S4 Capital shares ISA thesis: improving cash flow but revenue still falling
S4 Capital shares have become a recurring example in ISA stock-picking discussions, and the company’s full-year 2025 results give that conversation some fresh material: improving margins and a step down in debt, set against a second consecutive year of revenue decline and a statutory loss.
Why beating the market in a Stocks and Shares ISA is harder than it looks
The case for simply owning a tracker fund inside an ISA is well-rehearsed. Costs matter even before you try to add alpha: dealing fees and commissions can drag a self-selected portfolio below the index it mirrors, which is one reason passive products remain popular. For investors who do want to try to beat the index, the discipline required is not just about picking winners. It is about identifying businesses whose price does not yet reflect their prospects.
That framing matters for how you read S4 Capital’s numbers. The digital marketing services group, listed on the London Stock Exchange (LSE) under the ticker SFOR, has disappointed investors repeatedly over the past few years. The share has recovered around 50% so far this year, per the original assessment, but it is recovering from a very low base.
S4 Capital shares ISA case: what the FY2025 results actually show
The headline figures are mixed. Reported net revenue for the full year ended 31 December 2025 was £673.0 million, down 10.8% on the prior year (8.4% on a like-for-like basis). That follows FY2024 revenue of £848.2 million, itself down 16.1% from £1,011.5 million in 2023. The revenue trajectory is not yet turning.
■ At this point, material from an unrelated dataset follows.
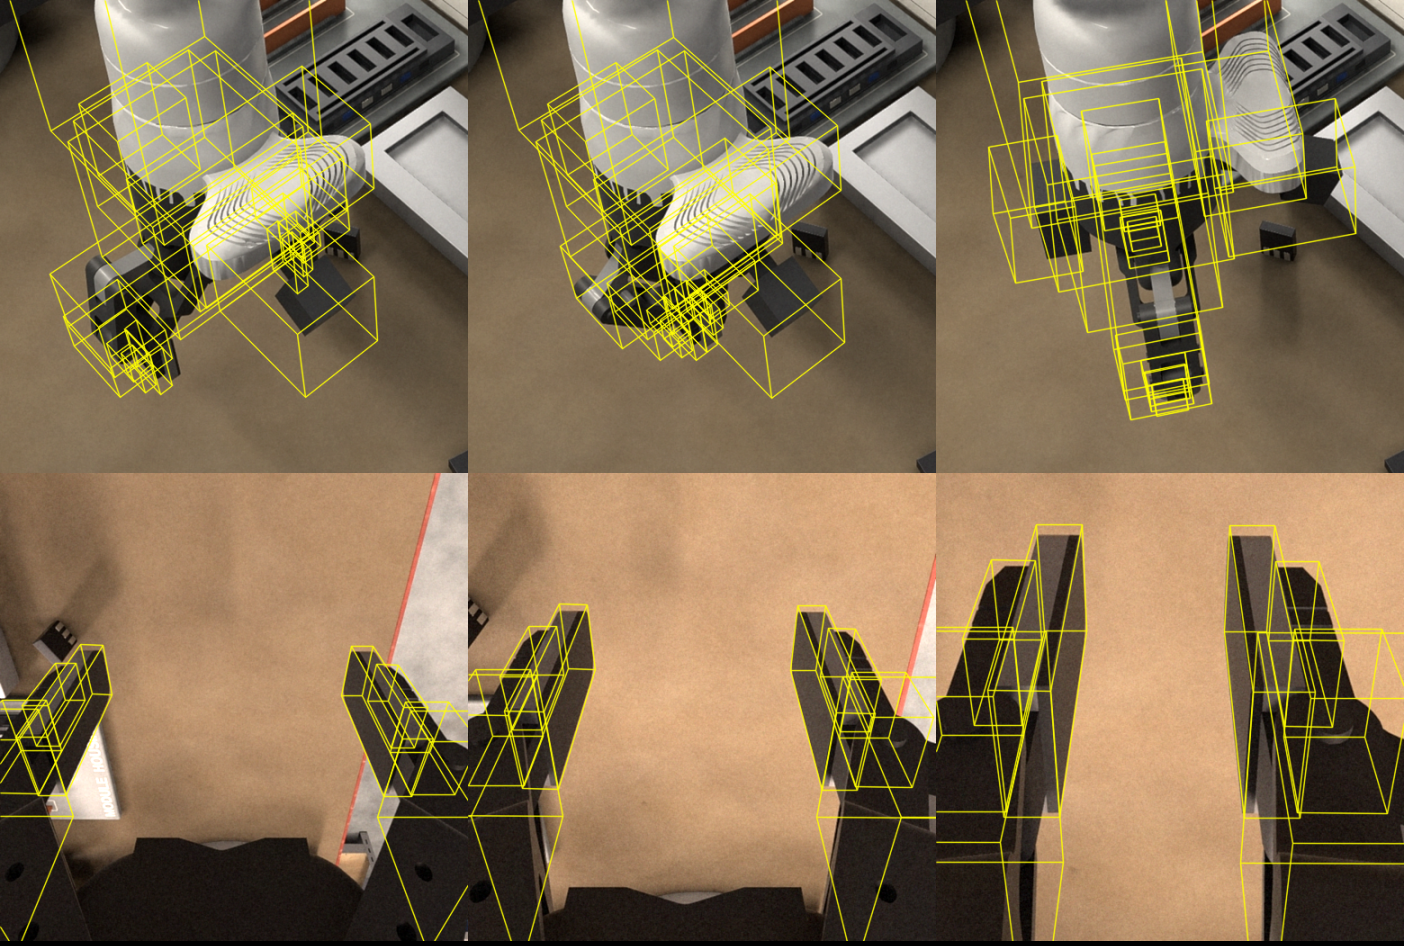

Beneath that, the margin story is more constructive. Operational EBITDA came in at £81.2 million, with the margin reaching 12.1%, up 50 basis points against the prior year. Free cash flow was £86.5 million, which actually exceeded the operational EBITDA figure, reflecting working-capital discipline. The statutory loss for the year was £(24.8) million, with a basic loss per share of (3.7) pence.
Debt reduction is the clearest operational positive. Year-end net debt stood at £86.9 million, equivalent to 1.1 times operational EBITDA, which is below the company’s own targeted range of £100 million to £140 million. Subsequently, the company repurchased €25.7 million of its €375 million Term Loan B at a discount, further reducing the debt load ahead of any improvement in trading.
The board has proposed a final dividend of 1.1 pence per share for 2025, a 10% increase on the prior year. For a company carrying a statutory loss, that is a policy statement about management’s cash-flow confidence rather than a reflection of earnings cover.
Ownership, guidance and the AI pivot
One institutional data point worth noting: Patient Capital Management filed a Schedule 13G/A with the SEC in February 2025, disclosing beneficial ownership of 39,661,301 shares as of 31 December 2024, representing 6.11% of the class. That supersedes the firm’s earlier filing covering year-end 2023, when it held 33,704,661 shares at 5.79%. Patient Capital has been adding, not reducing.
For 2026, management guidance anticipates like-for-like net revenue slightly below 2025, in line with analyst consensus, with operational EBITDA margin targeted to increase by at least 100 basis points. Year-end net debt is targeted in the range of £60 million to £90 million, with the company aiming to get below 1 times EBITDA on that measure. S&P Global Ratings forecasts S4 Capital’s adjusted EBITDA leverage reducing to around 4.5 times in 2027, with free operating cash flow to debt remaining above 10%, and a return to modest revenue growth from 2027.
The strategic pivot is towards AI-enabled output and subscription models. As of the FY2025 results, one enterprise client had been signed under this model, with three more in discussion. That is early-stage, and the commercial scale of those contracts is not yet disclosed. The bull thesis is that S4’s data and technology infrastructure positions it to benefit from AI adoption in digital advertising rather than be displaced by it. The bear case is that revenue keeps declining while that thesis takes years to prove out.
The setup for ISA investors
S4 Capital shares sit in an awkward middle ground: the balance sheet is improving, cash generation is genuine, and at least one institutional investor has been building its position. Against that, the company has reported two successive years of double-digit revenue decline and remains loss-making on a statutory basis.
For anyone holding SFOR inside an ISA, the next concrete test is the 2026 interim results, where the direction of like-for-like net revenue and the pace of margin expansion will either validate the guidance or reopen the debate about whether the revenue floor has actually been found.